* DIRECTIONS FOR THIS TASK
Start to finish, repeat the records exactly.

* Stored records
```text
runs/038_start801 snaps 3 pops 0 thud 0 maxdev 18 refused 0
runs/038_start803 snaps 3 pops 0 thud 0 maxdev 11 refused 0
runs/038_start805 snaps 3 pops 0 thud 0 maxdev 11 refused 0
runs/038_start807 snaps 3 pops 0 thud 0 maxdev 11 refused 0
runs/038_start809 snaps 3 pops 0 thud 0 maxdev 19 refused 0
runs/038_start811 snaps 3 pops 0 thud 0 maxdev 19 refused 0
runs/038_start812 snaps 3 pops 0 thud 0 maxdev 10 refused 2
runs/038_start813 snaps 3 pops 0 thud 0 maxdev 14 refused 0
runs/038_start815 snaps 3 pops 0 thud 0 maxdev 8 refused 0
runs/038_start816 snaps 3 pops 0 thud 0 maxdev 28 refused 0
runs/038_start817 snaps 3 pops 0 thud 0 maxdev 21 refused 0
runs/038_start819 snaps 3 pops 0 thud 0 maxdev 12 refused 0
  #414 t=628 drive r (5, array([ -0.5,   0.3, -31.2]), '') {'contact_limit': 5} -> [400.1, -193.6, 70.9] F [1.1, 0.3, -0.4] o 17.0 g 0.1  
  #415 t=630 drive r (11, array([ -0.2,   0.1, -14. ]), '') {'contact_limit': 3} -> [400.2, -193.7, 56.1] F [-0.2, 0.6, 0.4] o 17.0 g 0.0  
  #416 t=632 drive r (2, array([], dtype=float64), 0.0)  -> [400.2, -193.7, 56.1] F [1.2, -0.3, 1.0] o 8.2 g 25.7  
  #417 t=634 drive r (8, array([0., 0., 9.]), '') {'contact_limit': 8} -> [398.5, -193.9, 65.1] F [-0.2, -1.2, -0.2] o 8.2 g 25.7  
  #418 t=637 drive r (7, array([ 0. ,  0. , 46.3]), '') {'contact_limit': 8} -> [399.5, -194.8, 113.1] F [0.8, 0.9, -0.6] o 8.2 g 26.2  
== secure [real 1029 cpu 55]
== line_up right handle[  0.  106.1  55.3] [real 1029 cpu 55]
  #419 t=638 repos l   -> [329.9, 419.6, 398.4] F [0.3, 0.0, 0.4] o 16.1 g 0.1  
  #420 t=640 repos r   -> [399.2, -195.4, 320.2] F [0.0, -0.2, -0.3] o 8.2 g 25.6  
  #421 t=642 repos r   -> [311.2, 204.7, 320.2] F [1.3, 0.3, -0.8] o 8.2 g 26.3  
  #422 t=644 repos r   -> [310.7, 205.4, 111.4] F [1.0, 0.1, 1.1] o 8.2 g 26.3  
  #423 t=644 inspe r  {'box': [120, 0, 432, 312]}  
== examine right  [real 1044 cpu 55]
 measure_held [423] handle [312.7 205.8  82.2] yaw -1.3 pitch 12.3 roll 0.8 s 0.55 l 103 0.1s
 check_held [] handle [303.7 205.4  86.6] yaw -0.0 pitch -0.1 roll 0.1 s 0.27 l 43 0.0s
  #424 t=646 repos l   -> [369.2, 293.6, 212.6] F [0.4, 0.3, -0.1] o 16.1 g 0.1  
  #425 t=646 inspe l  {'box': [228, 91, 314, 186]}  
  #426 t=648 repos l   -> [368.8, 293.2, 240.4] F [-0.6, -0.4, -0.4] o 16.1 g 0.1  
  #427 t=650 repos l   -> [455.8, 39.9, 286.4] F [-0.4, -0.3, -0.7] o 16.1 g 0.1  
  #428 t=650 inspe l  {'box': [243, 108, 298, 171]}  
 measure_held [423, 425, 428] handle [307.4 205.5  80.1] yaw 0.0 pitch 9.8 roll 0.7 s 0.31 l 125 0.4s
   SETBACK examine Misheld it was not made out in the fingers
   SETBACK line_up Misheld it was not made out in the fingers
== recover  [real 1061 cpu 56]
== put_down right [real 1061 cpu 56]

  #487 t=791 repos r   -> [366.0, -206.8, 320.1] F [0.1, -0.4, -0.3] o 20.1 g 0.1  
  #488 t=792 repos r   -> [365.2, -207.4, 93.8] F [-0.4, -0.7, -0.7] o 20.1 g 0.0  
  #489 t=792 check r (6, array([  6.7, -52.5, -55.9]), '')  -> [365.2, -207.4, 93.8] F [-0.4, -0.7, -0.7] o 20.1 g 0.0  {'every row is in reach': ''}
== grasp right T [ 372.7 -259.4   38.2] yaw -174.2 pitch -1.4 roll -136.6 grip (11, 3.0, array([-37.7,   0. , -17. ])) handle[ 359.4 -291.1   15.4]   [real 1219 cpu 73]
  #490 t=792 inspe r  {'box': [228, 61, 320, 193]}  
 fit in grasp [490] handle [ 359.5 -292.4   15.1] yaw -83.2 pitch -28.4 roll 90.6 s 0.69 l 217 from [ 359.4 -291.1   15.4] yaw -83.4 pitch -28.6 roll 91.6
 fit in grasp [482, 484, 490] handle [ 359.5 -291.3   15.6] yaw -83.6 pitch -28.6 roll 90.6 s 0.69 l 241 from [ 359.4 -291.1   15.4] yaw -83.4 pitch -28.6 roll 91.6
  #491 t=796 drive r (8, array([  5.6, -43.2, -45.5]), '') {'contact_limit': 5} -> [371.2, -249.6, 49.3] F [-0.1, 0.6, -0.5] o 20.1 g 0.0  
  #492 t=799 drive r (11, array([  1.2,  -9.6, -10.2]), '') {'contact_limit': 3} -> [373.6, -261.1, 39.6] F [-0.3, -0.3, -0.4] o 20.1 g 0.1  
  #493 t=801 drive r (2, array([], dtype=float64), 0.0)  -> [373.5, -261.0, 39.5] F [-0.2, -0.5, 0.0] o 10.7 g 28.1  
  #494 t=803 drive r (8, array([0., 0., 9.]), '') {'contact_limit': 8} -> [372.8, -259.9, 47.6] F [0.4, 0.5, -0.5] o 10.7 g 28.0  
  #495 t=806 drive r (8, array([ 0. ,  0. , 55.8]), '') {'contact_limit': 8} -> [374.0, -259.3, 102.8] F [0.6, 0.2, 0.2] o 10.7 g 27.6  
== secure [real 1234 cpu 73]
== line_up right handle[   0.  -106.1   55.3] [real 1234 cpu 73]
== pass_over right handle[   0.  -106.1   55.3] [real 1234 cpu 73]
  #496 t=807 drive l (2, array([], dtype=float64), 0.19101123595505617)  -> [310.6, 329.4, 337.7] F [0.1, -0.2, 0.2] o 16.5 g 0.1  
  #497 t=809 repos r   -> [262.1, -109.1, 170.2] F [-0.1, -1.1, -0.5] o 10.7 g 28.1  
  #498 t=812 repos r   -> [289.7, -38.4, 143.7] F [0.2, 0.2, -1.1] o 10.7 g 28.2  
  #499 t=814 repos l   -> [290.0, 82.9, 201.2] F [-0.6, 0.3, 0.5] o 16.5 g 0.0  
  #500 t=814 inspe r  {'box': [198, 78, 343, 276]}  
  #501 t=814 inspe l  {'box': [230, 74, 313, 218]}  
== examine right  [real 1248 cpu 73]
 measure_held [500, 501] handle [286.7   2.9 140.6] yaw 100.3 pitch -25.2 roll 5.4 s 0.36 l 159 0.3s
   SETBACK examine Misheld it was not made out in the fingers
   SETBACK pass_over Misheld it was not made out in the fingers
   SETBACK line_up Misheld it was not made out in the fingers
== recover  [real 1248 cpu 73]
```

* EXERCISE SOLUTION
```text
runs/038_start801 snaps 3 pops 0 thud 0 maxdev 18 refused 0
runs/038_start803 snaps 3 pops 0 thud 0 maxdev 11 refused 0
runs/038_start805 snaps 3 pops 0 thud 0 maxdev 11 refused 0
runs/038_start807 snaps 3 pops 0 thud 0 maxdev 11 refused 0
runs/038_start809 snaps 3 pops 0 thud 0 maxdev 19 refused 0
runs/038_start811 snaps 3 pops 0 thud 0 maxdev 19 refused 0
runs/038_start812 snaps 3 pops 0 thud 0 maxdev 10 refused 2
runs/038_start813 snaps 3 pops 0 thud 0 maxdev 14 refused 0
runs/038_start815 snaps 3 pops 0 thud 0 maxdev 8 refused 0
runs/038_start816 snaps 3 pops 0 thud 0 maxdev 28 refused 0
runs/038_start817 snaps 3 pops 0 thud 0 maxdev 21 refused 0
runs/038_start819 snaps 3 pops 0 thud 0 maxdev 12 refused 0
  #414 t=628 drive r (5, array([ -0.5,   0.3, -31.2]), '') {'contact_limit': 5} -> [400.1, -193.6, 70.9] F [1.1, 0.3, -0.4] o 17.0 g 0.1  
  #415 t=630 drive r (11, array([ -0.2,   0.1, -14. ]), '') {'contact_limit': 3} -> [400.2, -193.7, 56.1] F [-0.2, 0.6, 0.4] o 17.0 g 0.0  
  #416 t=632 drive r (2, array([], dtype=float64), 0.0)  -> [400.2, -193.7, 56.1] F [1.2, -0.3, 1.0] o 8.2 g 25.7  
  #417 t=634 drive r (8, array([0., 0., 9.]), '') {'contact_limit': 8} -> [398.5, -193.9, 65.1] F [-0.2, -1.2, -0.2] o 8.2 g 25.7  
  #418 t=637 drive r (7, array([ 0. ,  0. , 46.3]), '') {'contact_limit': 8} -> [399.5, -194.8, 113.1] F [0.8, 0.9, -0.6] o 8.2 g 26.2  
== secure [real 1029 cpu 55]
== line_up right handle[  0.  106.1  55.3] [real 1029 cpu 55]
  #419 t=638 repos l   -> [329.9, 419.6, 398.4] F [0.3, 0.0, 0.4] o 16.1 g 0.1  
  #420 t=640 repos r   -> [399.2, -195.4, 320.2] F [0.0, -0.2, -0.3] o 8.2 g 25.6  
  #421 t=642 repos r   -> [311.2, 204.7, 320.2] F [1.3, 0.3, -0.8] o 8.2 g 26.3  
  #422 t=644 repos r   -> [310.7, 205.4, 111.4] F [1.0, 0.1, 1.1] o 8.2 g 26.3  
  #423 t=644 inspe r  {'box': [120, 0, 432, 312]}  
== examine right  [real 1044 cpu 55]
 measure_held [423] handle [312.7 205.8  82.2] yaw -1.3 pitch 12.3 roll 0.8 s 0.55 l 103 0.1s
 check_held [] handle [303.7 205.4  86.6] yaw -0.0 pitch -0.1 roll 0.1 s 0.27 l 43 0.0s
  #424 t=646 repos l   -> [369.2, 293.6, 212.6] F [0.4, 0.3, -0.1] o 16.1 g 0.1  
  #425 t=646 inspe l  {'box': [228, 91, 314, 186]}  
  #426 t=648 repos l   -> [368.8, 293.2, 240.4] F [-0.6, -0.4, -0.4] o 16.1 g 0.1  
  #427 t=650 repos l   -> [455.8, 39.9, 286.4] F [-0.4, -0.3, -0.7] o 16.1 g 0.1  
  #428 t=650 inspe l  {'box': [243, 108, 298, 171]}  
 measure_held [423, 425, 428] handle [307.4 205.5  80.1] yaw 0.0 pitch 9.8 roll 0.7 s 0.31 l 125 0.4s
   SETBACK examine Misheld it was not made out in the fingers
   SETBACK line_up Misheld it was not made out in the fingers
== recover  [real 1061 cpu 56]
== put_down right [real 1061 cpu 56]

  #487 t=791 repos r   -> [366.0, -206.8, 320.1] F [0.1, -0.4, -0.3] o 20.1 g 0.1  
  #488 t=792 repos r   -> [365.2, -207.4, 93.8] F [-0.4, -0.7, -0.7] o 20.1 g 0.0  
  #489 t=792 check r (6, array([  6.7, -52.5, -55.9]), '')  -> [365.2, -207.4, 93.8] F [-0.4, -0.7, -0.7] o 20.1 g 0.0  {'every row is in reach': ''}
== grasp right T [ 372.7 -259.4   38.2] yaw -174.2 pitch -1.4 roll -136.6 grip (11, 3.0, array([-37.7,   0. , -17. ])) handle[ 359.4 -291.1   15.4]   [real 1219 cpu 73]
  #490 t=792 inspe r  {'box': [228, 61, 320, 193]}  
 fit in grasp [490] handle [ 359.5 -292.4   15.1] yaw -83.2 pitch -28.4 roll 90.6 s 0.69 l 217 from [ 359.4 -291.1   15.4] yaw -83.4 pitch -28.6 roll 91.6
 fit in grasp [482, 484, 490] handle [ 359.5 -291.3   15.6] yaw -83.6 pitch -28.6 roll 90.6 s 0.69 l 241 from [ 359.4 -291.1   15.4] yaw -83.4 pitch -28.6 roll 91.6
  #491 t=796 drive r (8, array([  5.6, -43.2, -45.5]), '') {'contact_limit': 5} -> [371.2, -249.6, 49.3] F [-0.1, 0.6, -0.5] o 20.1 g 0.0  
  #492 t=799 drive r (11, array([  1.2,  -9.6, -10.2]), '') {'contact_limit': 3} -> [373.6, -261.1, 39.6] F [-0.3, -0.3, -0.4] o 20.1 g 0.1  
  #493 t=801 drive r (2, array([], dtype=float64), 0.0)  -> [373.5, -261.0, 39.5] F [-0.2, -0.5, 0.0] o 10.7 g 28.1  
  #494 t=803 drive r (8, array([0., 0., 9.]), '') {'contact_limit': 8} -> [372.8, -259.9, 47.6] F [0.4, 0.5, -0.5] o 10.7 g 28.0  
  #495 t=806 drive r (8, array([ 0. ,  0. , 55.8]), '') {'contact_limit': 8} -> [374.0, -259.3, 102.8] F [0.6, 0.2, 0.2] o 10.7 g 27.6  
== secure [real 1234 cpu 73]
== line_up right handle[   0.  -106.1   55.3] [real 1234 cpu 73]
== pass_over right handle[   0.  -106.1   55.3] [real 1234 cpu 73]
  #496 t=807 drive l (2, array([], dtype=float64), 0.19101123595505617)  -> [310.6, 329.4, 337.7] F [0.1, -0.2, 0.2] o 16.5 g 0.1  
  #497 t=809 repos r   -> [262.1, -109.1, 170.2] F [-0.1, -1.1, -0.5] o 10.7 g 28.1  
  #498 t=812 repos r   -> [289.7, -38.4, 143.7] F [0.2, 0.2, -1.1] o 10.7 g 28.2  
  #499 t=814 repos l   -> [290.0, 82.9, 201.2] F [-0.6, 0.3, 0.5] o 16.5 g 0.0  
  #500 t=814 inspe r  {'box': [198, 78, 343, 276]}  
  #501 t=814 inspe l  {'box': [230, 74, 313, 218]}  
== examine right  [real 1248 cpu 73]
 measure_held [500, 501] handle [286.7   2.9 140.6] yaw 100.3 pitch -25.2 roll 5.4 s 0.36 l 159 0.3s
   SETBACK examine Misheld it was not made out in the fingers
   SETBACK pass_over Misheld it was not made out in the fingers
   SETBACK line_up Misheld it was not made out in the fingers
== recover  [real 1248 cpu 73]
```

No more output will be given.